You have two general choices for bridging. You can use the official gateway (in this case, Arbitrum) or select a third-party bridge such as Multichain or Celer. (Third-party bridges sometimes offer competitive fees and broader network options.) Gas fluctuates frequently, so double-check gas charges before submitting the transaction to ensure you pay the expected amount. If gas gets too high, you can either wait for it to cool down or pay the premium. Once final, the transaction becomes immutable.

An Arbitrum transaction sample

Arbitrum vs. Ethereum fee comparison

Step 4: Verify the Transaction on Etherscan

Etherscan is a blockchain explorer. Since the genesis block, it has stored all publicly available information like gas, block time, and transaction hash for all Ethereum transactions. To make sure your transaction went to the L2, enter the address. 

Etherscan sample

Step 5: Use the L2

Layer–2 networks are brimming with activity these days. From DeFi to the metaverse, nearly every mainstream application on Ethereum is compatible with leading L2s such as Arbitrum and Optimism. Trade tokens on Uniswap, buy NFTs on OpenSea, or do whatever you would otherwise use Ethereum for — only with cheaper transactions.

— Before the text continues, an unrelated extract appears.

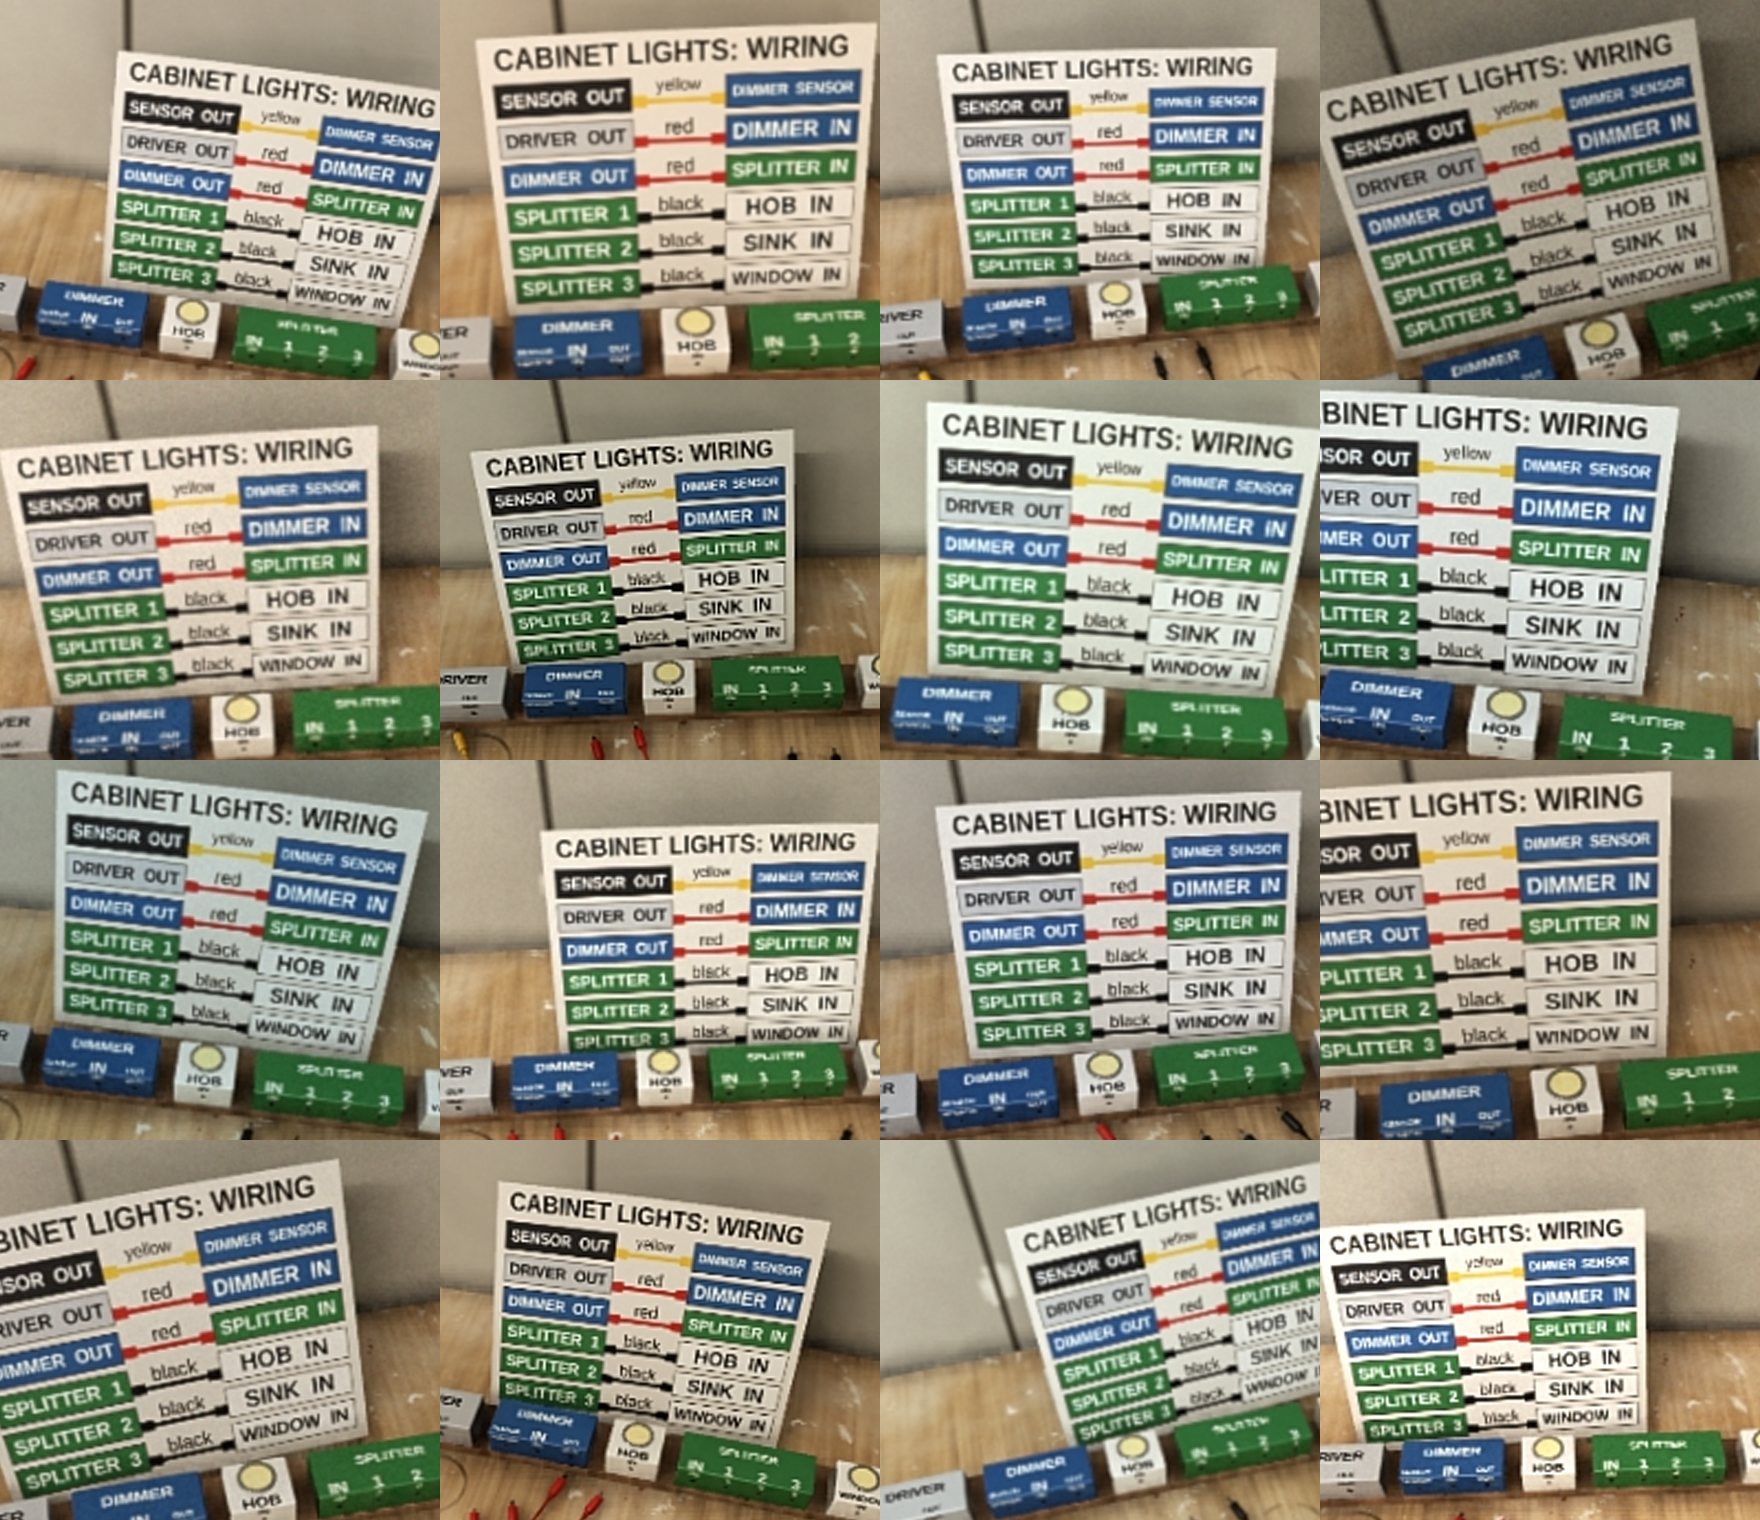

Dapps on Arbitrum | Source: DefiLlama

Pro tip: If you like to try out new or experimental applications, keep in mind that they could be malicious or untested. Minimize the risk of losing your funds by spreading them across multiple addresses. 

You can manage multiple addresses on MetaMask

Step 6: Head Back to Ethereum

Moving funds back to Ethereum is optional. Some users secure their L2 earnings by sending them to Ethereum, while others never return. If you do choose to bridge back to Ethereum, follow the same steps as before, this time with the L2 as the sender chain.

Conclusion

Layer-2 scaling solutions can be nearly as secure as Ethereum at a fraction of the cost. Users can make the most of L2s by finding a rollup design that suits their needs.

L2s are so crucial to the Ethereum ecosystem that an entire phase of the Ethereum improvement roadmap is dedicated to making them more efficient and economical. Dubbed “the Surge,” this next phase will boost the utility of L2s by enabling transactions to become final in under a second.